Maybe that's what put it in my head, but I can't really say for sure.
And his pond story passed from one Australian philosopher at Oxford,
to another Australian philosopher at Oxford.
I'm having trouble thinking of exactly where he's imagining.
There's certainly rivers.
Okay, maybe it wasn't a pond, maybe it was a river.
Who cares?
The point is, the drowning child didn't gain legs, so to speak,
until this Australian philosopher entered the picture.
Hi, I'm Toby Ord.
I'm a philosopher at Oxford University.
As a grad student at Oxford, he was assigned to write an essay,
say about the ideas in the riddle. Who is the drowning child he needed to save? This got him thinking.
I came to think, actually, we probably do have these duties to help people who are much poorer than
ourselves, even if it requires really quite substantial sacrifices. That's when the drowning child
seemed to go from brainy thought experiment to a moral imperative. At the time, Toby had a modest
academic salary, but he was inspired to give away 10%, like a 10% tithe in the religious world,
to charity.
It was only after really sitting with it for a couple of years, actually, that I really made a
decision to try to take this idea further.
He thought, what if I got someone else to give 10% of their income?
And then that person got another person to give 10%.
Before long, we're saving exponentially more drowning children.
So ultimately launched an organization just after I turned 30 in 2009 with Will McCaskill
to try to encourage other people to make a similar choice.
We started with 23 members.
Pretty soon, Toby's group of givers tripled and then quadrupled.
Peter Singer himself joined in giving and spreading the good word.
More and more people are understanding this idea.
Here he is giving a TED talk in 2013.
And the result is a growing movement. Effective altruism.
They gave the movement a name, Effective altruism.
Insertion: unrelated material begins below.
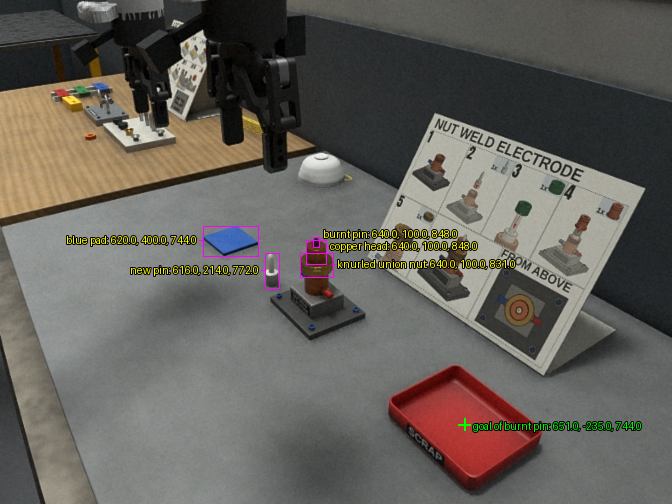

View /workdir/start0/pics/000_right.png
Effective altruism was really trying to take two insights that saving a life is a really big deal.
That's the first one. And that saving 100 lives is a hundred times bigger deal.
The idea at the heart of effective altruism was a contrarian one at the time.
You used to get mail from charities tugging at your heartstrings.
with a photo of a poor kid you could save.
Effective altruism was saying,
we can't rely on warm fuzzies alone
to make choices about how to do good.
It's important because it combines both the heart and the head.
The heart, of course, you've felt.
You've felt the empathy for that child.
But it's really important to use the head as well.
So is this very analytical approach to how to do good in the world?
Foxwriter Kelsey Piper first heard about effective altruism, or EA, as it's sometimes called, in high school.
You might already notice some parallels to what the rationalists found appealing.
The rationalists, the niche internet community Kelsey also found in high school, led by idiosyncratic blogger and AI researcher, Eliezer Yudkowski.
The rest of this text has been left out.